Unfortunately, lamented Hoene, spending will remain at historic lows for human services programs. Such is the case with CalWORKs, the state welfare program that was severely cut in the aftermath of the recession and will remain at 2012-13 levels, despite 1 in 6 Californians now living in poverty. “CalWORKs is not keeping up with the cost of living,” Hoene said. “This is a program fundamentally designed to lift people out of poverty, and we have structured it to not do that.”
Still, said Hoene, there is somewhat of a silver lining in the form of increased revenues approved by California voters last November: “If Props 30 and 39 hadn’t been passed, we’d be having a very different conversation today. We’d be talking about what we’re going to cut next.”
Hoene dismissed critics of California’s tax increases on business, singling out Texas Gov. Rick Perry, who recently aired ads throughout the state encouraging businesses to flee California’s high taxes for the friendlier business climate of Texas. “Changes in tax rates do not affect migration patterns of wealthy people,” Hoene said, citing a Stanford University study tracking wealthy individuals’ tax filings following tax increases. Furthermore, he said, “we’re not that far ahead of the rest of the country [as far as tax rates].”
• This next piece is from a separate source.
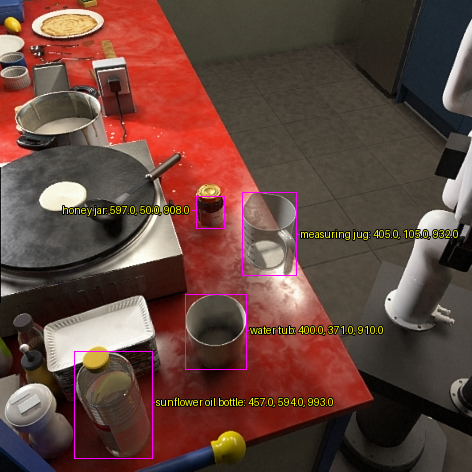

Despite the overall good news, from CBP’s vantage point, there is still much uncertainty as to how the budget will ultimately play out. Federal funds account for one-third of the state’s total revenues, so the outcome of any future federal budget debate will have a huge impact on California’s economy. The proposed budget also assumes the U.S. economy will grow by 2.7 percent, so national economic recovery will be another key to California’s fiscal health.
Regardless, Hoene concluded, with the new budget, state leaders “now have the opportunity to choose a fiscally responsible path, while reinvesting in vital public services that foster economic growth and contribute to broadly shared prosperity.”